Now... IDEs could show a diff, and many try, but all they get from the test
result is the text of an AssertionError, so they have to use regular
expressions to match the messages to figure out which ones are equality
comparisons. IDEA, for instance, appears to be taking years to get this regex
right and I filed yet another bug against it today for another case which it
doesn't match.
Build systems such as Jenkins do have plugins available which are supposed to
perform a similar task, but they are all having similar problems and none of
the ones we have tried so far will show diffs for any failures at all.

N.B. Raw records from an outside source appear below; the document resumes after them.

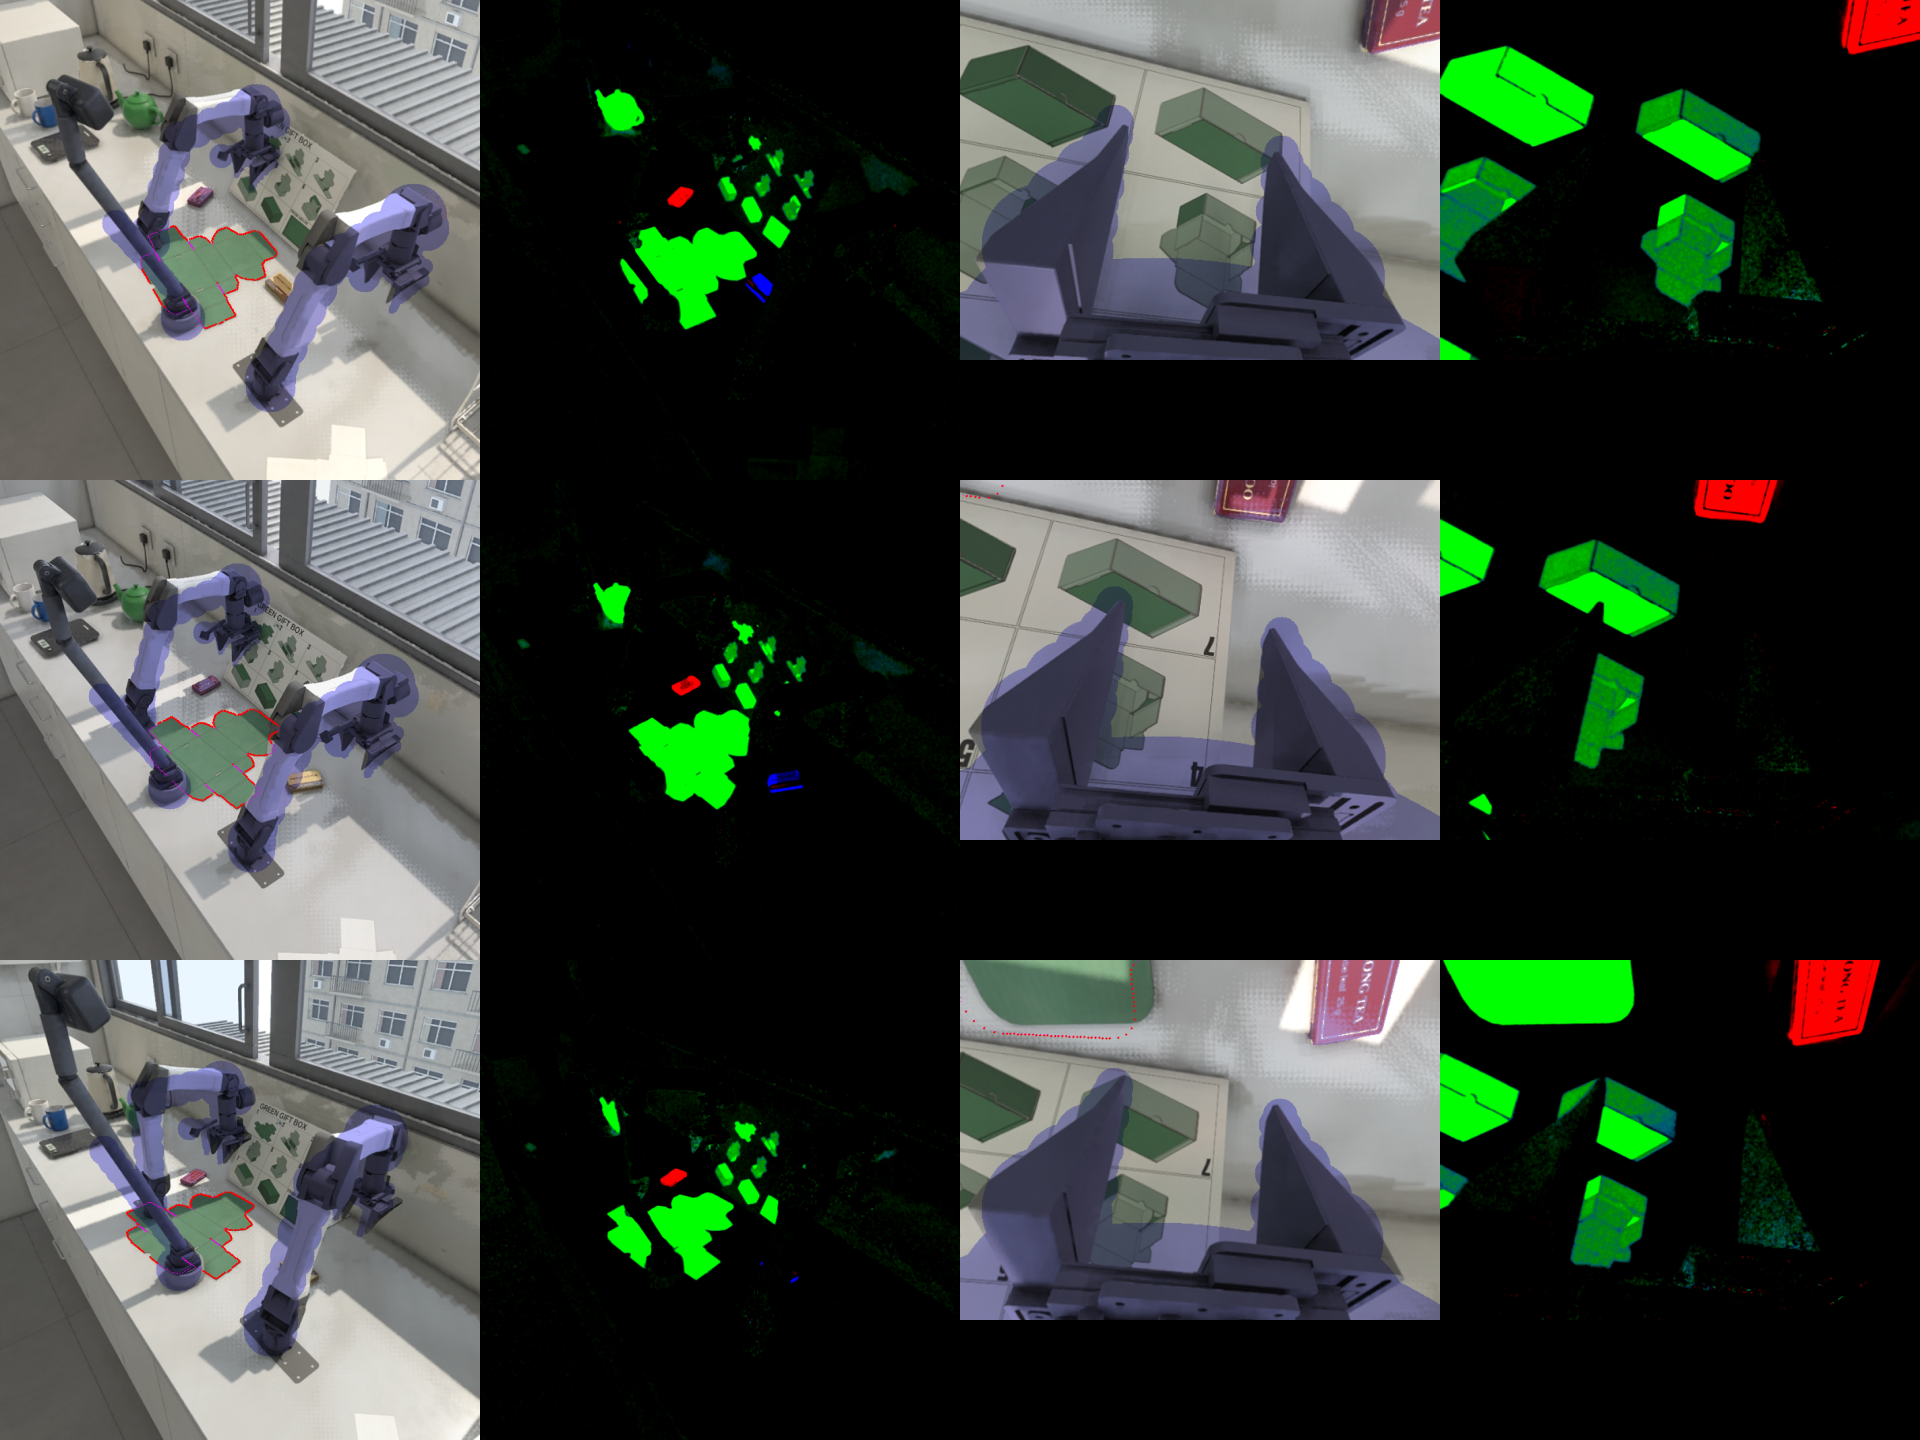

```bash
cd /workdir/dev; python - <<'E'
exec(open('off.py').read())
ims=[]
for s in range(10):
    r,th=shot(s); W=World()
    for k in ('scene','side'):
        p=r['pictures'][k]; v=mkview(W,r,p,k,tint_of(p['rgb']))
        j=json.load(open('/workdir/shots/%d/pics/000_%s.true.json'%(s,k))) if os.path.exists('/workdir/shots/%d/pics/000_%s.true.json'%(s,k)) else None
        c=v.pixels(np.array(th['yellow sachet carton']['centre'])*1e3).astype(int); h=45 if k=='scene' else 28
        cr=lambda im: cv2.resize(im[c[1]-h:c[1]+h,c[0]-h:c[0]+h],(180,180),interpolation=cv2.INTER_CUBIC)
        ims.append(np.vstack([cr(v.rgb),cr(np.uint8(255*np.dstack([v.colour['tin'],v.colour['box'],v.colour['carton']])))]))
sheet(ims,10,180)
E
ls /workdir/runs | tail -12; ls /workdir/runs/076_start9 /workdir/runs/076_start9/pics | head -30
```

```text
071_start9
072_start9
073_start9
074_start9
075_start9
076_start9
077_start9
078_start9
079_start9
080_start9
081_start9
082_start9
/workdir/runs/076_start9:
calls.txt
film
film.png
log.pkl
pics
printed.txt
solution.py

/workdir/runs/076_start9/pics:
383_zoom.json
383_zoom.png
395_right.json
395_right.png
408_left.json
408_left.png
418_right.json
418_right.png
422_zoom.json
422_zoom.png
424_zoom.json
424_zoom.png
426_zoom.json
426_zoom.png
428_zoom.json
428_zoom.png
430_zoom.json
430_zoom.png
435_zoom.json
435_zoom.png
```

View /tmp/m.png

So since this is apparently too hard for the caller to solve, I think it does
make sense to fix it at the location where the message is generated.
This is not without precedent. With rspec, for example, if I have an example
which compares multiple lines of text:
describe 'the thing' do
it 'does something' do
expect("Line 1\nLine 2\n").to eq("Line 1\nLine 3\n")
end
end
then I do get a diff in the failure:
1) the thing does something
Failure/Error: expect("Line 1\nLine 2\n").to eq("Line 1\nLine 3\n")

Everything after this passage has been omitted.